Article | Fall 2004
New NSF-Funded Center for Research on Environmental Decisions
Decisions based on weather and climate predictions impact critical matters such as agricultural production, water supply and usage, and public health. Yet the uncertainty surrounding climate change and interannual climate variability, and the potential threats associated with it, complicate the decision making process. If we can better understand how people deal with such uncertainty, we can improve the way in which people can adapt to increased variability and change with better decision tools, including improvements in the format and delivery of climate forecasts.
To this end, the National Science Foundation (NSF) has awarded Columbia a five-year $5.9 million dollar grant to establish a new Center for Research on Environmental Decisions (CRED). The Center will be led by David Krantz (Professor, Psychology and Statistics), Elke Weber (Professor, Management, International Business, and Psychology, Roberta Balstad (Director, Center for International Earth Science Information Network, and Kenneth Broad (Research Scientist, International Research Institute for Climate Prediction). Bridging the social and natural sciences, CRED will be a joint center of ISERP and the Earth Institute, and is affiliated with ISERP's Center for the Decision Sciences. The Center also involves researchers at universities across the country and at international sites.
This is one of five "Decision Making Under Uncertainty" awards made nationwide by NSF's Human and Social Dynamics program. The other four went to Arizona State, Carnegie-Mellon, Colorado at Boulder, and the Rand Corporation.
CRED will produce basic research on environmental decision making, drawing from recent progress in the descriptive decision sciences. As Krantz and Weber explain, individual and group decision mechanisms have generally been studied separately, the first by cognitive and social psychologists, the second by other social scientists such as sociologists or anthropologists. The new Center will integrate these different approaches, and will provide research that is based both in the laboratory and in field sites around the world.
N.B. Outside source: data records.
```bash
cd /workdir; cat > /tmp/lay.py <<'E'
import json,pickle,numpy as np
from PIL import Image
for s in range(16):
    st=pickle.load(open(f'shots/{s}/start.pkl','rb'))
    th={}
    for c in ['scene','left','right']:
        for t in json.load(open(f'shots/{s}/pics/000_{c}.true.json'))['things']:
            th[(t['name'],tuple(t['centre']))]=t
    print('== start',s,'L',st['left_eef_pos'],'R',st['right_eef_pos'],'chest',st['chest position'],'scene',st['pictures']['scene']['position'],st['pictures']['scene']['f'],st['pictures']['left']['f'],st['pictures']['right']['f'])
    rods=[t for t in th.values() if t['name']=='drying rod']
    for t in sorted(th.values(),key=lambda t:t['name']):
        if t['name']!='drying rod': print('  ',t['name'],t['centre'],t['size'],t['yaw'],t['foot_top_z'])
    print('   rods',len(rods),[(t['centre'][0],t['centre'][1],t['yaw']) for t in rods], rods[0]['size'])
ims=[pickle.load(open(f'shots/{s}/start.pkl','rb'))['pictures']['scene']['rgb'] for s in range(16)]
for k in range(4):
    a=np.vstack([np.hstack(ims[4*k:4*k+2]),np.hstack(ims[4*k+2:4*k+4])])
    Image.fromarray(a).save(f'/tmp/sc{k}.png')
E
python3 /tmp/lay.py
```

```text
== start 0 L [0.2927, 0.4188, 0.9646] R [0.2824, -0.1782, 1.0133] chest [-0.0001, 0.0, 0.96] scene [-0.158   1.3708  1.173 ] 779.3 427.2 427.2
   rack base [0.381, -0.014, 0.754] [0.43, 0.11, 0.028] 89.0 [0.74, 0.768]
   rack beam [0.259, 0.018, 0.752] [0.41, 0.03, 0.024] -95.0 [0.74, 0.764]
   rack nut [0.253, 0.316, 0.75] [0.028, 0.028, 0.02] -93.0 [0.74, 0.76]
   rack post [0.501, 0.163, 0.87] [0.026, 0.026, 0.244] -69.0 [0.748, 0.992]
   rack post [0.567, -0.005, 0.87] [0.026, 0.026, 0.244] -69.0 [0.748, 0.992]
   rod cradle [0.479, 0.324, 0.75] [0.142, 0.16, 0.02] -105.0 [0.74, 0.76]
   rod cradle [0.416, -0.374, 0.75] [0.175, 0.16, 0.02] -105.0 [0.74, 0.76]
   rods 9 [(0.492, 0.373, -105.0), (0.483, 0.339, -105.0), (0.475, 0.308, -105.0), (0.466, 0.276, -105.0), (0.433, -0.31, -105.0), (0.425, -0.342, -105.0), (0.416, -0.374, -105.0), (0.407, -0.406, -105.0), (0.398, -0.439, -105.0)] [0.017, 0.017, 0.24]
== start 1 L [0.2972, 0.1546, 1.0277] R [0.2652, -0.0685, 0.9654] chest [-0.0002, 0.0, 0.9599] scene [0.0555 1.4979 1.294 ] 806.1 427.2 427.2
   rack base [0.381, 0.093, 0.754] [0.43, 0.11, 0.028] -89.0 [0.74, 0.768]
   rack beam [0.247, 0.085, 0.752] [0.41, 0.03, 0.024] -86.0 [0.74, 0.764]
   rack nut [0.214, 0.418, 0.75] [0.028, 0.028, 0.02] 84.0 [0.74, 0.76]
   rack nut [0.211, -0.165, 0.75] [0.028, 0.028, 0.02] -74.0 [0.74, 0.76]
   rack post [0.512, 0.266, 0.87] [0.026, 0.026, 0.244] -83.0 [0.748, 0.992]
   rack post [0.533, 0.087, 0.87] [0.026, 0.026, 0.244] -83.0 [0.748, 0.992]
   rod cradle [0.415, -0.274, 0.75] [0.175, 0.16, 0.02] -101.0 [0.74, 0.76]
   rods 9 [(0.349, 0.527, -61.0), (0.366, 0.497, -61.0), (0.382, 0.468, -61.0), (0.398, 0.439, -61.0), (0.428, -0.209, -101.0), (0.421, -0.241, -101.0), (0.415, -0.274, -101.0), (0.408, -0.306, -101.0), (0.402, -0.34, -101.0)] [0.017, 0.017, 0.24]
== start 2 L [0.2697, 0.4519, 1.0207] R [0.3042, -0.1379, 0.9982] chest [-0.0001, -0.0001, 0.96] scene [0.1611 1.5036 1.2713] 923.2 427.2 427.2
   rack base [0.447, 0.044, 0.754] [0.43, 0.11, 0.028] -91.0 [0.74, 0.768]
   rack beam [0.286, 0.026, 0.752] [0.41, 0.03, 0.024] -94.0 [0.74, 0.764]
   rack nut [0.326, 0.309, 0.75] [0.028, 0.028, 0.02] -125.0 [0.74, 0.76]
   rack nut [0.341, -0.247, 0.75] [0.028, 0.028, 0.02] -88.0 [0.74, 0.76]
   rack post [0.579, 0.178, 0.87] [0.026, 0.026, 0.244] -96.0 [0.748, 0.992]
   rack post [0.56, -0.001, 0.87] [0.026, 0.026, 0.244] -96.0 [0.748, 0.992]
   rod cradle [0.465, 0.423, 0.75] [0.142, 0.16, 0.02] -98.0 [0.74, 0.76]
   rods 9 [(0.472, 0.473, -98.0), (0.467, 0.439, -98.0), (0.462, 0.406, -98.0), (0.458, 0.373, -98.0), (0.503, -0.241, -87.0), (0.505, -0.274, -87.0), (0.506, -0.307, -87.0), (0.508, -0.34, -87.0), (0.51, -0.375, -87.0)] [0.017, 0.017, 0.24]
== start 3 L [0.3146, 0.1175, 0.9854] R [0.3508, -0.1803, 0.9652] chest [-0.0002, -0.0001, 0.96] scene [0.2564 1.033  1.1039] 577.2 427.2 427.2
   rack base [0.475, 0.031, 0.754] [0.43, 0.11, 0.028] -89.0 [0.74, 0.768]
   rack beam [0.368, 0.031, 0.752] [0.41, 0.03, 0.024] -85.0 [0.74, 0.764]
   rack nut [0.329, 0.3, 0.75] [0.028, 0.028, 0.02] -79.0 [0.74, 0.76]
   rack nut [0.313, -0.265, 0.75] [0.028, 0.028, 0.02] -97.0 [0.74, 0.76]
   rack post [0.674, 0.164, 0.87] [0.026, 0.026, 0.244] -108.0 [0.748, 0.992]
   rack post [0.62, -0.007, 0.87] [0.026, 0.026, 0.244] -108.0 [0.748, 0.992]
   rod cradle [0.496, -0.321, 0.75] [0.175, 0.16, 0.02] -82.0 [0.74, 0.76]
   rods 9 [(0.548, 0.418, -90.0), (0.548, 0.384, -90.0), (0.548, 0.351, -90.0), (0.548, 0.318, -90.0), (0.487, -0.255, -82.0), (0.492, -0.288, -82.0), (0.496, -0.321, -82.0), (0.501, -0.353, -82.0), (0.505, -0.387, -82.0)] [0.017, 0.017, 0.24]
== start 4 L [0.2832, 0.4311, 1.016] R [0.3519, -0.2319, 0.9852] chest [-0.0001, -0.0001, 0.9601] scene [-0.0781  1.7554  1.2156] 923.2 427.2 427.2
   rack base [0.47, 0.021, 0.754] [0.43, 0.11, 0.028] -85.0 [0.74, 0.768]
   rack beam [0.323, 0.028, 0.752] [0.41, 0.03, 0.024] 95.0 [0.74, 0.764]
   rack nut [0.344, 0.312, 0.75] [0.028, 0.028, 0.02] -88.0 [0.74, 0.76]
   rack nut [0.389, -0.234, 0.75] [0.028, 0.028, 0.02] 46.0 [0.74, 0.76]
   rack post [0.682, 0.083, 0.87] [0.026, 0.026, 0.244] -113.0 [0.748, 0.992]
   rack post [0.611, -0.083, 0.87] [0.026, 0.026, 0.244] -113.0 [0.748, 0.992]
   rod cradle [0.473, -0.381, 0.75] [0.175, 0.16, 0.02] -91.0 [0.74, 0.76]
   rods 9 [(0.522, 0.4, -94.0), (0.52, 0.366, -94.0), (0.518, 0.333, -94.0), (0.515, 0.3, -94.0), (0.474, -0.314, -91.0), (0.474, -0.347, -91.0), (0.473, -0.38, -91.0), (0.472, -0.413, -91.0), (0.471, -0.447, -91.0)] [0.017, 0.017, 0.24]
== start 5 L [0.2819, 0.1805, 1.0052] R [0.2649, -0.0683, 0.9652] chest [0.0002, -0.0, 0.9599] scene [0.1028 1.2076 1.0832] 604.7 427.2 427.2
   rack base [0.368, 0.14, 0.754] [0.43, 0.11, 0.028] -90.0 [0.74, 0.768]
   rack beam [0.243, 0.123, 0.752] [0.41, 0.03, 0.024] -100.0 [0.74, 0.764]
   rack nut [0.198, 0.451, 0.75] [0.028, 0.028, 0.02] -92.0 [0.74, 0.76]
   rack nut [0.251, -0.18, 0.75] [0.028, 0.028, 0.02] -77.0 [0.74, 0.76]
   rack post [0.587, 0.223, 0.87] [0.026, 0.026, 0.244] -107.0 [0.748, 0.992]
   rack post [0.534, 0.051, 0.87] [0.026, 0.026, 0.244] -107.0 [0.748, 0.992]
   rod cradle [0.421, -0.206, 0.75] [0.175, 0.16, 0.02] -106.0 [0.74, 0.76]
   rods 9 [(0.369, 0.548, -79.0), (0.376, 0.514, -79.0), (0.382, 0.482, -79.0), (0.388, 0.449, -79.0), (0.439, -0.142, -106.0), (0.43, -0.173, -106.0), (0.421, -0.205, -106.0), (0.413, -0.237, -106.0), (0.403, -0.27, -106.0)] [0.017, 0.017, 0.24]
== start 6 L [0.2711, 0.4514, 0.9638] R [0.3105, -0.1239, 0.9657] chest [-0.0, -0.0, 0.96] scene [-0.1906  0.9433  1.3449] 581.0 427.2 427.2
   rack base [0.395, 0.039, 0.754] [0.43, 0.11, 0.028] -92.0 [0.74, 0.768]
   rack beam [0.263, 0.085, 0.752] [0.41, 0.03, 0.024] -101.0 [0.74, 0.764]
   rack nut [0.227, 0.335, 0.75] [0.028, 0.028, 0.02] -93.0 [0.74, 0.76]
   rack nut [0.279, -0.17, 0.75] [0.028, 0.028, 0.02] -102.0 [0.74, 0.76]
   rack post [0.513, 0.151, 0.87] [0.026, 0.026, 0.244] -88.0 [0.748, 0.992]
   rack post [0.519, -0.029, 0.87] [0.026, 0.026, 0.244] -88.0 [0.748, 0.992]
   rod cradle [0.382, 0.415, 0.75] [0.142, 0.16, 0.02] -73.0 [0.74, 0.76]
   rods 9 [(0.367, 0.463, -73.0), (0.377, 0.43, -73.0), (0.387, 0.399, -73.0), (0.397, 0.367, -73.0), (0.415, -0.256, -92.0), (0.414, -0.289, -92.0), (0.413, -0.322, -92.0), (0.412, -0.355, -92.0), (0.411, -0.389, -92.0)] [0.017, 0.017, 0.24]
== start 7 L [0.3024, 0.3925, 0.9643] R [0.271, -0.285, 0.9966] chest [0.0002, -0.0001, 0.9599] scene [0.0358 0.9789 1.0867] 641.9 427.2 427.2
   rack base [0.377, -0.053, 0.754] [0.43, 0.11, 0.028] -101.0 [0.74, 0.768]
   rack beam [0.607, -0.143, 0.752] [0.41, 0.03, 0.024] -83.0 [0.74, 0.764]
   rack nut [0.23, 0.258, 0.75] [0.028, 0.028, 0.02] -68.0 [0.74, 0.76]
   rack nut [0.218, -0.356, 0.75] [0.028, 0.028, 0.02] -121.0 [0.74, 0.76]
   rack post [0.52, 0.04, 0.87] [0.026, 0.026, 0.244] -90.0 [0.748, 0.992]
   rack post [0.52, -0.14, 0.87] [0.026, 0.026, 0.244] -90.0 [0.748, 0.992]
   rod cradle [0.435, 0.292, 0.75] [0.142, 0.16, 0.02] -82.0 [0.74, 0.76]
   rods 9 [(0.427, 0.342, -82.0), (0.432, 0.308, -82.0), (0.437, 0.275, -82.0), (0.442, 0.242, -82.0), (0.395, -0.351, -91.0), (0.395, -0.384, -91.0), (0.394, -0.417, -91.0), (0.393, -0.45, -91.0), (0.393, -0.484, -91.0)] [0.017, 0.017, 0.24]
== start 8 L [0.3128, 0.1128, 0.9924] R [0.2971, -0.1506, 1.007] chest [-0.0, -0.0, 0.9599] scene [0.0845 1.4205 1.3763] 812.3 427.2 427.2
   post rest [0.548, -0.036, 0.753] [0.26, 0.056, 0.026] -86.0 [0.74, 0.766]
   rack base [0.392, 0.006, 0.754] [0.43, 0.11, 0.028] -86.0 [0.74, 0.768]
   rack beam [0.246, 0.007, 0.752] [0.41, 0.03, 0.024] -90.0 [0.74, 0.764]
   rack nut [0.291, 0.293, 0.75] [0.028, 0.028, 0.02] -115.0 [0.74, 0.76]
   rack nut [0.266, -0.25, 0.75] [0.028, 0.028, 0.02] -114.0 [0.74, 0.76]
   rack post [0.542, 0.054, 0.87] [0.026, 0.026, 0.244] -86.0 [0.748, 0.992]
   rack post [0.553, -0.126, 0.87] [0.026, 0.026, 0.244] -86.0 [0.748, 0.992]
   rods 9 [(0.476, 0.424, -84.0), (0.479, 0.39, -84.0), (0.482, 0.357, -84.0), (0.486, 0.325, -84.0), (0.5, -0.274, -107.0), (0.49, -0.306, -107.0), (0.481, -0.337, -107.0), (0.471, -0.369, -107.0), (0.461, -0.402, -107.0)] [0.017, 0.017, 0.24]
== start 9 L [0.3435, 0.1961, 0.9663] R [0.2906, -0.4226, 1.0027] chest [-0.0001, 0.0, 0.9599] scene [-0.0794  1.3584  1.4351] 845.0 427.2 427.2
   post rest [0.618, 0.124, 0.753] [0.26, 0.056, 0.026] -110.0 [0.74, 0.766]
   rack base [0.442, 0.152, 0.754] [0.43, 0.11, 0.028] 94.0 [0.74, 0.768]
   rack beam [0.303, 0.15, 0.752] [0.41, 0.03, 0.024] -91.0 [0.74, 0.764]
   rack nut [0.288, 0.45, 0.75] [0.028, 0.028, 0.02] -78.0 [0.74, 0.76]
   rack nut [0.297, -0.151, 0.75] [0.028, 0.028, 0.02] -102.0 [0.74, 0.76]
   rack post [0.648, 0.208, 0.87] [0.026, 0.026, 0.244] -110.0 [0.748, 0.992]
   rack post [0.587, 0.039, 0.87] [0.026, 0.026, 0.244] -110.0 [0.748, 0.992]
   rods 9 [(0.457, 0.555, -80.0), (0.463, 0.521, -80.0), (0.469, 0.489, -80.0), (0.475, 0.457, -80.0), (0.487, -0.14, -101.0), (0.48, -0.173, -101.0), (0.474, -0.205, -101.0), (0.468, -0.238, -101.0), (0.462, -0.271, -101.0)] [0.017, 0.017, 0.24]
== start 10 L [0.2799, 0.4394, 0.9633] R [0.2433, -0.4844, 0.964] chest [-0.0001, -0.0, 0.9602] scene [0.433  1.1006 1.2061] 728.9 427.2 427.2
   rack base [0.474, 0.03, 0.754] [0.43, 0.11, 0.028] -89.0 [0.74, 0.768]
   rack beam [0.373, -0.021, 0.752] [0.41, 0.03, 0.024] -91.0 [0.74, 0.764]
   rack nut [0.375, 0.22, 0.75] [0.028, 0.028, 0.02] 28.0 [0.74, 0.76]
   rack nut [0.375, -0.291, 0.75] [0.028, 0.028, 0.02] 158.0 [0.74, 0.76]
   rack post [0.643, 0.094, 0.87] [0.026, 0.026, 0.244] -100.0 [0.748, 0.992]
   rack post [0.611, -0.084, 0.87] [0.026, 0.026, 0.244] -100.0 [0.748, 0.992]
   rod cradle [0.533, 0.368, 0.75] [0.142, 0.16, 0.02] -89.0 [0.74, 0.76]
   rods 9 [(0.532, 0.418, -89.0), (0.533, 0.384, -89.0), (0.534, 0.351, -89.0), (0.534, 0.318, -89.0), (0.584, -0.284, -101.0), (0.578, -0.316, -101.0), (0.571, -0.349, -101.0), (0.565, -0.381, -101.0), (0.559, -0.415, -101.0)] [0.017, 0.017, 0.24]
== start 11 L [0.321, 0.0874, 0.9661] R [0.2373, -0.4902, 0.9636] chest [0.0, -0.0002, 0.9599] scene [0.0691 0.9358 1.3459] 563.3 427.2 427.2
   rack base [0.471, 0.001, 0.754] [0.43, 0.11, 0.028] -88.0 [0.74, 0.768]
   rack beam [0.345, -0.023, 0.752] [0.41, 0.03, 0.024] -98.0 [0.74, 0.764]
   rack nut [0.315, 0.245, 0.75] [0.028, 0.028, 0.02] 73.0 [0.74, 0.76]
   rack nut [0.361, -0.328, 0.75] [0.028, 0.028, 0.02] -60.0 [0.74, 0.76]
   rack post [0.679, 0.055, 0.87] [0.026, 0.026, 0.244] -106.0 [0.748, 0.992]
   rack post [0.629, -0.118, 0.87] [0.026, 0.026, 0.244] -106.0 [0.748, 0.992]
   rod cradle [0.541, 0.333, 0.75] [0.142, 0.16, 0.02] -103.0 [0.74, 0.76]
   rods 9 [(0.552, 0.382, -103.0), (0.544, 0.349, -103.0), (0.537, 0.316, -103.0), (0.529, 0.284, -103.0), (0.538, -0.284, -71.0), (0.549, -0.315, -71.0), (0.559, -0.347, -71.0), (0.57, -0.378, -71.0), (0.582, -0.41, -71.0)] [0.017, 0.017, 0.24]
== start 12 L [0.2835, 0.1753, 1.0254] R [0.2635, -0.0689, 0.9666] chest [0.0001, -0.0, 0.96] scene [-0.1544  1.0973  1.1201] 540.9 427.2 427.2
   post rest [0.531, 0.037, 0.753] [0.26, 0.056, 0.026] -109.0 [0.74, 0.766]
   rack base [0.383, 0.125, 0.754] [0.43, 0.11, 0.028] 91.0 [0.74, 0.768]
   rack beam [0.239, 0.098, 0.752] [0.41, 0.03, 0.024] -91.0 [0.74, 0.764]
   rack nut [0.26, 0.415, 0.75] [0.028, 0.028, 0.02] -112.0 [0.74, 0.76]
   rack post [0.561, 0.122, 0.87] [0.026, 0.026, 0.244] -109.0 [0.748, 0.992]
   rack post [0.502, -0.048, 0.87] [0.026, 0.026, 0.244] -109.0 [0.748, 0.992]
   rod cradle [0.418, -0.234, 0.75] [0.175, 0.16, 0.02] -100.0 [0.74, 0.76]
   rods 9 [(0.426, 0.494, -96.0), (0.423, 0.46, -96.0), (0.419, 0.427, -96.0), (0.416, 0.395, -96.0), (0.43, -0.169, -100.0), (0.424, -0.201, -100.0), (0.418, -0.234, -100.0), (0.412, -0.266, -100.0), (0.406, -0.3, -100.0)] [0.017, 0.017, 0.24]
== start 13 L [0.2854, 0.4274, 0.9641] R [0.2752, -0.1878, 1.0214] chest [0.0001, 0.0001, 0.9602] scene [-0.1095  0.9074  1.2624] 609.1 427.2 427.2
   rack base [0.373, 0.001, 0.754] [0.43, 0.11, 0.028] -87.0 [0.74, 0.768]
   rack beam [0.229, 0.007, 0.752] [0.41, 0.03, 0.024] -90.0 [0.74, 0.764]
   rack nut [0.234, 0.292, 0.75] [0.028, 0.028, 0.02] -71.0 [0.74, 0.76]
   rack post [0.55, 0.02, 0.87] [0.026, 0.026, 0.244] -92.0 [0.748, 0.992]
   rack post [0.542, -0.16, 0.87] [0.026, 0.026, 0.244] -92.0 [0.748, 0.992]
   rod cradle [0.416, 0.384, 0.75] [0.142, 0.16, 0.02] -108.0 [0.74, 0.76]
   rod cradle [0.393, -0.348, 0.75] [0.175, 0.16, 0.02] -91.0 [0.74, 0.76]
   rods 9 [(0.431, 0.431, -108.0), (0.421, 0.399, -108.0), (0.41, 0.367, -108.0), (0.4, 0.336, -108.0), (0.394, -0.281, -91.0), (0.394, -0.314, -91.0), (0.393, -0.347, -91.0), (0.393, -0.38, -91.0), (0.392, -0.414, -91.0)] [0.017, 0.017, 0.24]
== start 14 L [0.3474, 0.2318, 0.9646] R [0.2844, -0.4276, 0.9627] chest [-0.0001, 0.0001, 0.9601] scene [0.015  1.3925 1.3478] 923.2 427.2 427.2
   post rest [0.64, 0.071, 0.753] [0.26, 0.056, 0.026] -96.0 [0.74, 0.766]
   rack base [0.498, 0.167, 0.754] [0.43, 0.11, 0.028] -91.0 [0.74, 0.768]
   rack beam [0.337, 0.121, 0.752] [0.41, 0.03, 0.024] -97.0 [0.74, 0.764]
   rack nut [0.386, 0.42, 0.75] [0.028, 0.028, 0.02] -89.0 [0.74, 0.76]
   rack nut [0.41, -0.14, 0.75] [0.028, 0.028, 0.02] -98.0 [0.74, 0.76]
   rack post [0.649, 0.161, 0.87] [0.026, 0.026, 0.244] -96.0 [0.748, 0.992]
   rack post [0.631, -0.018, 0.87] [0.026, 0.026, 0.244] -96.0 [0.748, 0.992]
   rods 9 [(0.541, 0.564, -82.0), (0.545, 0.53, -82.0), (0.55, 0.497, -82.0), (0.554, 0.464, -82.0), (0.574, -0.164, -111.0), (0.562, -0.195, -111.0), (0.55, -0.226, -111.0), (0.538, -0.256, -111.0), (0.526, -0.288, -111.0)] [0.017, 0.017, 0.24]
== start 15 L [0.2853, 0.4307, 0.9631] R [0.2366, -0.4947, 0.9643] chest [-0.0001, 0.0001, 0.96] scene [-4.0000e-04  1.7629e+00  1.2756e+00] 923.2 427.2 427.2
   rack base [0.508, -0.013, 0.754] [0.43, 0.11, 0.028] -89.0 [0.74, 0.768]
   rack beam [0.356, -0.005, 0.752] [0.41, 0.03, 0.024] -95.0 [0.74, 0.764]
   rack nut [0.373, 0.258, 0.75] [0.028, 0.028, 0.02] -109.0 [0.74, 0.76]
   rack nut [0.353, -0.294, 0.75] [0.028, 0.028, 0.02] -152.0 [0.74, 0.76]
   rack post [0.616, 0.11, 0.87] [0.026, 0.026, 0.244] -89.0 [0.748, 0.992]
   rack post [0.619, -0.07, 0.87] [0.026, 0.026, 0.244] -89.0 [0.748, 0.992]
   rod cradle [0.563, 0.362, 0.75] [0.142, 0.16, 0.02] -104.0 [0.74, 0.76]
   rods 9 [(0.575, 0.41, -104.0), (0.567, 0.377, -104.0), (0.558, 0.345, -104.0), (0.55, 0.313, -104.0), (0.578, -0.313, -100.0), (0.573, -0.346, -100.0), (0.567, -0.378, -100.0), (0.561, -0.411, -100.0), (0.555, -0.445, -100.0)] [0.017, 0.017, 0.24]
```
This perspective is already providing insight into how people respond to climate variability and change. In pilot research, for instance, Weber found that farmers in Argentina systematically misremembered rainfall in recent years consistent with their perceived utility of the agronomic and economic value of rain in each year-evidence of wishful thinking or "wishful memory." With funding from NSF, the Center will mount an array of new projects ranging from climate information and water resource management in Ceará, Brazil to group discussion in Ugandan farm communities to climate change detection and behavior in Alaska.
Building on this research, the Center will develop new interventions and decision tools to improve decision making. By educating scientists, the Center's directors aim to improve the flow of information between the fields of decision making and climate change. Climate models and forecasts can provide scientific information for individuals and groups; conversely, the decision requirements of individuals and groups can inform modeling priorities and reporting formats of the climate scientists. The Center will also develop educational programming for audiences ranging from high school students to academic researchers to policy makers.
With the resources at Columbia and several partner institutions and the depth and variety of projects undertaken by CRED, the Center is positioned to become a major contributor to worldwide knowledge and understanding of decision making under conditions of climate uncertainty.